A top Well here we see just a child's toy - nothing else so far. At the end of February we mentioned that March is typically up in the 3rd year of the presidential cycle and some wrote to tell us that the top was in place and we could only look forward to a long slide in the markets. They had not, we guess, been looking at many charts. Some people prefer to be short instead of long though you make more money on the long side in general. When a stock goes up from $10 to say $20 you made a 100% gain and this has happened so many times since the bottom last summer. If you were to short that stock at $20 and it dropped back to $10 you only have a 50% gain. So shorting is less profitable for the same point move. Regardless if shorts are not watching charts they are often way to early though eventually right as the market is not a one-way street.

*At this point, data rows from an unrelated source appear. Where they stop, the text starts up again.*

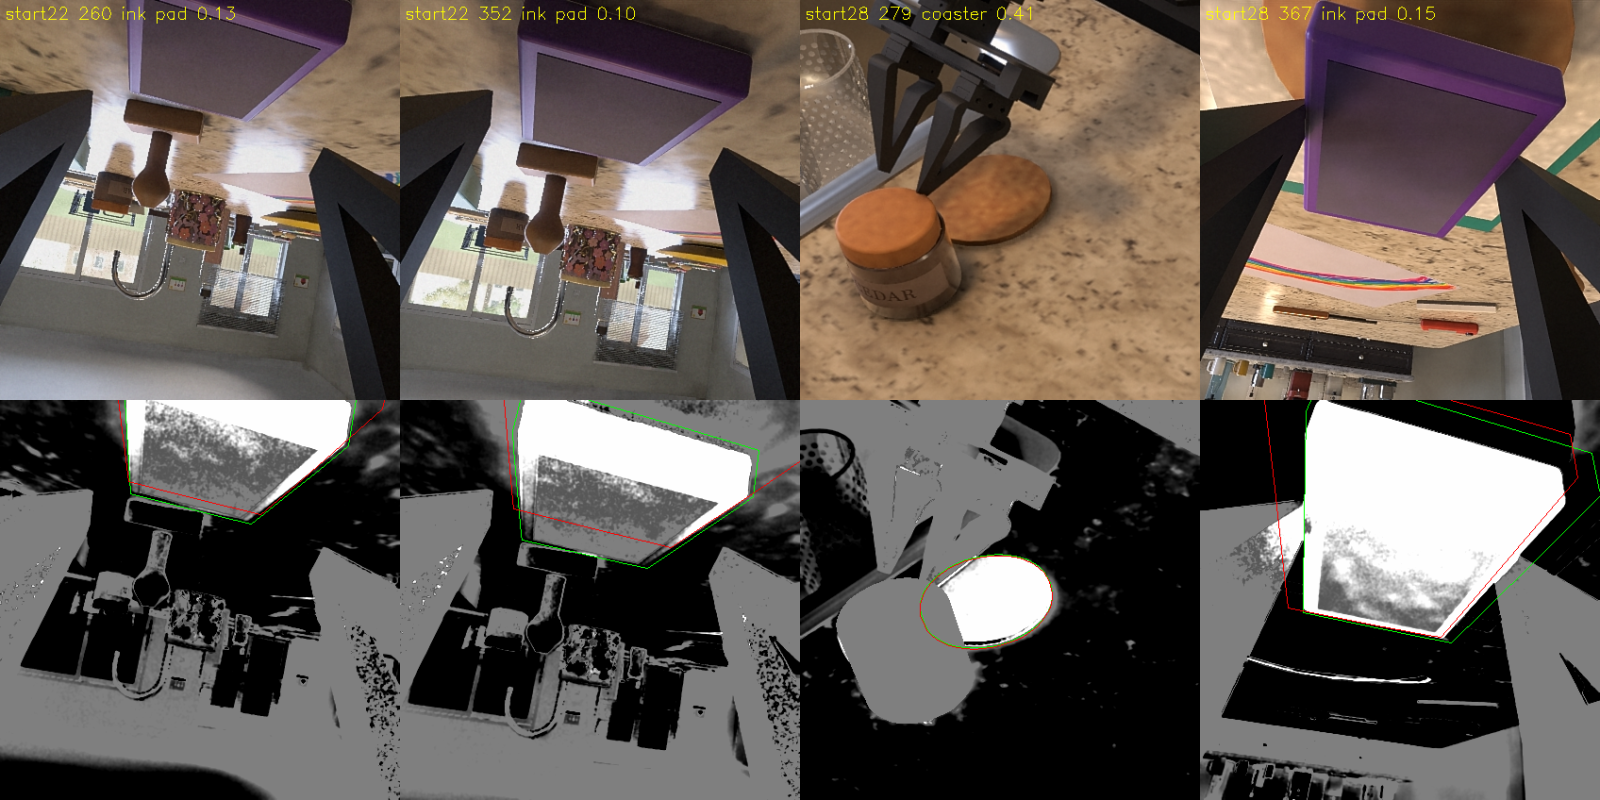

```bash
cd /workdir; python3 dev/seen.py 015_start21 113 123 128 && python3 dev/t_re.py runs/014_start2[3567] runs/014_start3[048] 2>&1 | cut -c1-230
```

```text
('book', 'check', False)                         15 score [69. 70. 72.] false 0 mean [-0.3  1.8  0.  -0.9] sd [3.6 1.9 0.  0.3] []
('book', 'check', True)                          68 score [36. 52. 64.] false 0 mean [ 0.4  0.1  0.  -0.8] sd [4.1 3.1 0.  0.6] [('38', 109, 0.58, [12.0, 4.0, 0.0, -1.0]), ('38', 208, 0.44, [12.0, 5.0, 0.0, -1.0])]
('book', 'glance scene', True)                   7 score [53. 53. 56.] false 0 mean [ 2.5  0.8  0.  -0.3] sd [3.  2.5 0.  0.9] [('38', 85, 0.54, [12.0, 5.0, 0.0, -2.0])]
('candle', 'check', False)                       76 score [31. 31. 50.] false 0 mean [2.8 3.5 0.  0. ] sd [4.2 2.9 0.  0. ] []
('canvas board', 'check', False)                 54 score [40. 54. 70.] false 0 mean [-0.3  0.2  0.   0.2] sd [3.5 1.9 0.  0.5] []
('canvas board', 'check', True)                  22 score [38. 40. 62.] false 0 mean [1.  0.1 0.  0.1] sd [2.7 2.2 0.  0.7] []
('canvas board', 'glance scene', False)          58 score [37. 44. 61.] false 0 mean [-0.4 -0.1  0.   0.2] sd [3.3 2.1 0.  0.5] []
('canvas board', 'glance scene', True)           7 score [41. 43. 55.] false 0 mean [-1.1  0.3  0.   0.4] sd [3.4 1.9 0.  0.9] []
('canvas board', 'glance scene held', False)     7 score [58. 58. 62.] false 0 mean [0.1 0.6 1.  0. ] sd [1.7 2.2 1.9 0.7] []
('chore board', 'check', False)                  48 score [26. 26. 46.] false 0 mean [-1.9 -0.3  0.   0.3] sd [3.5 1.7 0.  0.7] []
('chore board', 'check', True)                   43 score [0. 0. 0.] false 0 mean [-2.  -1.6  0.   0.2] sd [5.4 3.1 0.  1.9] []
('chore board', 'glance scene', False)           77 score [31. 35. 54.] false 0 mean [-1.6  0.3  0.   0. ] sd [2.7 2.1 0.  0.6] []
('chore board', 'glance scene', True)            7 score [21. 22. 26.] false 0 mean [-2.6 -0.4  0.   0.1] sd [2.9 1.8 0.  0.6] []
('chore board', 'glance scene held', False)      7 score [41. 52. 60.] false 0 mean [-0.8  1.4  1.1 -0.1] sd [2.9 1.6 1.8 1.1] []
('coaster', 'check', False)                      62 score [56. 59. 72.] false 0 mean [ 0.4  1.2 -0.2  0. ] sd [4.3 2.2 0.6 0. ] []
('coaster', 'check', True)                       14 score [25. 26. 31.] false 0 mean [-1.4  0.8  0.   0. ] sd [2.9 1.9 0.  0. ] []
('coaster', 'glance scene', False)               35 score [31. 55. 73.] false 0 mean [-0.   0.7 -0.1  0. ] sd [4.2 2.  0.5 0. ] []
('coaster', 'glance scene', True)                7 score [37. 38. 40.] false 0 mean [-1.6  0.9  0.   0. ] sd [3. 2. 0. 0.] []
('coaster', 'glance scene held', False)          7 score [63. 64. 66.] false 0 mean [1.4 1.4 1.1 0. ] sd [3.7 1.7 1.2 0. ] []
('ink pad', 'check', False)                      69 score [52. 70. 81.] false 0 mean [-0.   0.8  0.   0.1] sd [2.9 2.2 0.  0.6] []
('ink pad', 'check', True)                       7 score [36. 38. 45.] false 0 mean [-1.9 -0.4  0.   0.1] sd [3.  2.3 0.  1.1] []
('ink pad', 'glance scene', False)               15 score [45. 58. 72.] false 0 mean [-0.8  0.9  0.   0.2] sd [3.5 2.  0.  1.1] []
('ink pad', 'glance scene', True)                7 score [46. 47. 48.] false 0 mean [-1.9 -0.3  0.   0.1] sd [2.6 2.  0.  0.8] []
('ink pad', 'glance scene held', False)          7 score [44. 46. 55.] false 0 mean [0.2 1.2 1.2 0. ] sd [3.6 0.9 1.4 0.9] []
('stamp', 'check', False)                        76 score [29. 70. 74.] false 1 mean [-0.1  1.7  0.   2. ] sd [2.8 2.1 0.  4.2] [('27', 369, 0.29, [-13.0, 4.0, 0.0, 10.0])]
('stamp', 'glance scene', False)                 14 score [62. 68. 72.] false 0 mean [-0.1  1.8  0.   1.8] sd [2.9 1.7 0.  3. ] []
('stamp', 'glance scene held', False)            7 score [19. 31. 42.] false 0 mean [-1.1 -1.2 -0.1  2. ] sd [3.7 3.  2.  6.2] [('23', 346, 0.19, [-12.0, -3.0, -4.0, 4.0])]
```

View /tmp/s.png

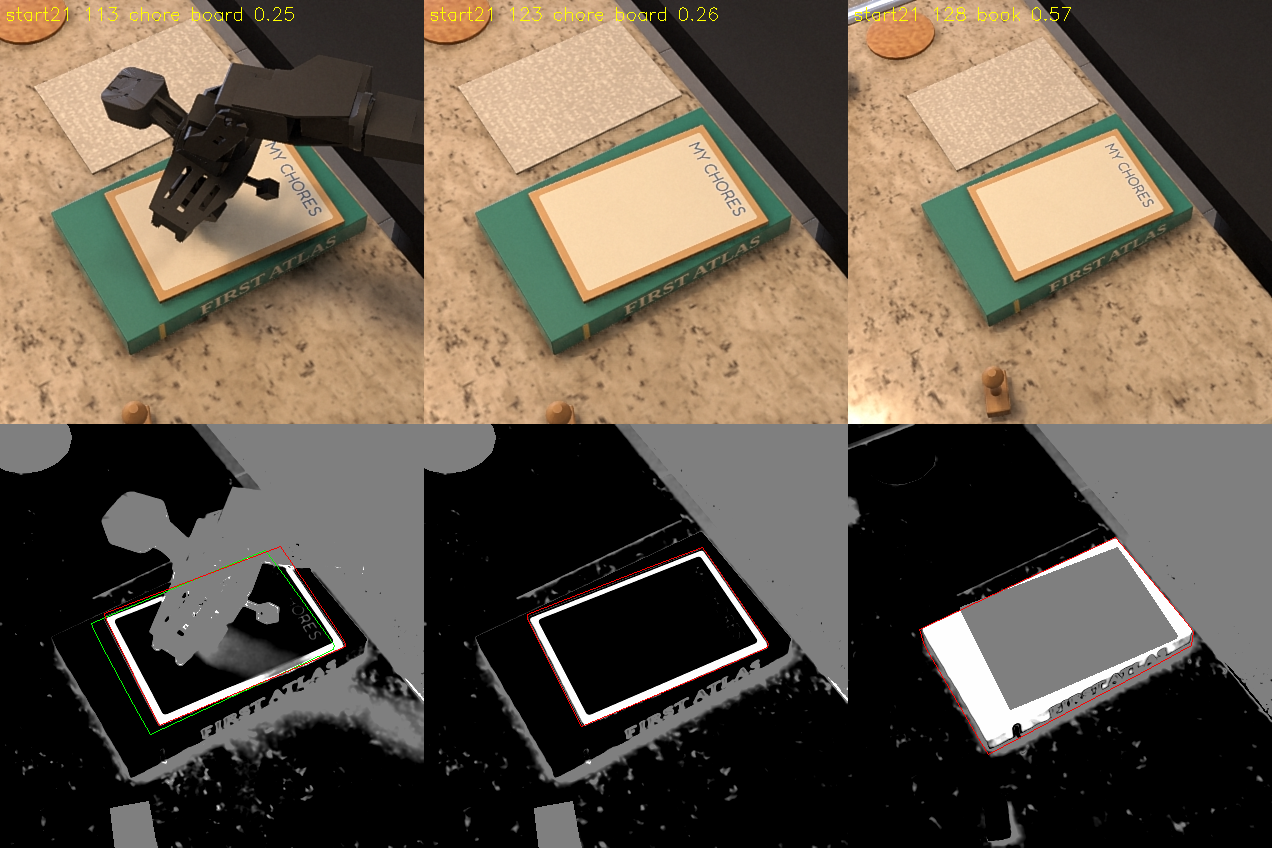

We are over resistance in some charts but very close to it in others and often we have seen small break outs with not sufficient volume and they can turn into tops so it could develop again also but it is not yet showing. This is a weekly chart of the S&P 500 in black and the accumulations/distribution line in blue. In the 3 market pull backs highlighted here, we see that the A/D line flattened out before the correction came. Today though we see the A/D line making new highs.

The small caps have done very well and have been stronger than the large caps and when that reverses and the Dow is stronger than the Russell 2000 it is time for caution as when money moves out of what some consider more speculative into "safer" stocks it is a sign that things are changing.  We will watch for the signs.

 

Employment in the U.S. increased by a little more than economists had been expecting in the month of March, according to a report released by the Labor Department, with the increase reflecting job growth in a variety of sectors. The report said non-farm payroll employment increased by 216,000 jobs in March following an upwardly revised increase of 194,000 jobs in February. Economists had expected employment to increase by about 200,000 jobs compared to the addition of 192,000 jobs originally reported for the previous month. charts

The Labor Department said that the unemployment rate edged down to 8.8 percent in March from 8.9 percent in February. The modest decrease surprised economists, who had expected the unemployment rate to remain at 8.9 percent.

First time claims for unemployment benefits in the U.S. showed a modest decrease in the week ended March 26th, according to a report released by the Labor Department, although the report also showed a substantial upward revision to jobless claims in the previous week.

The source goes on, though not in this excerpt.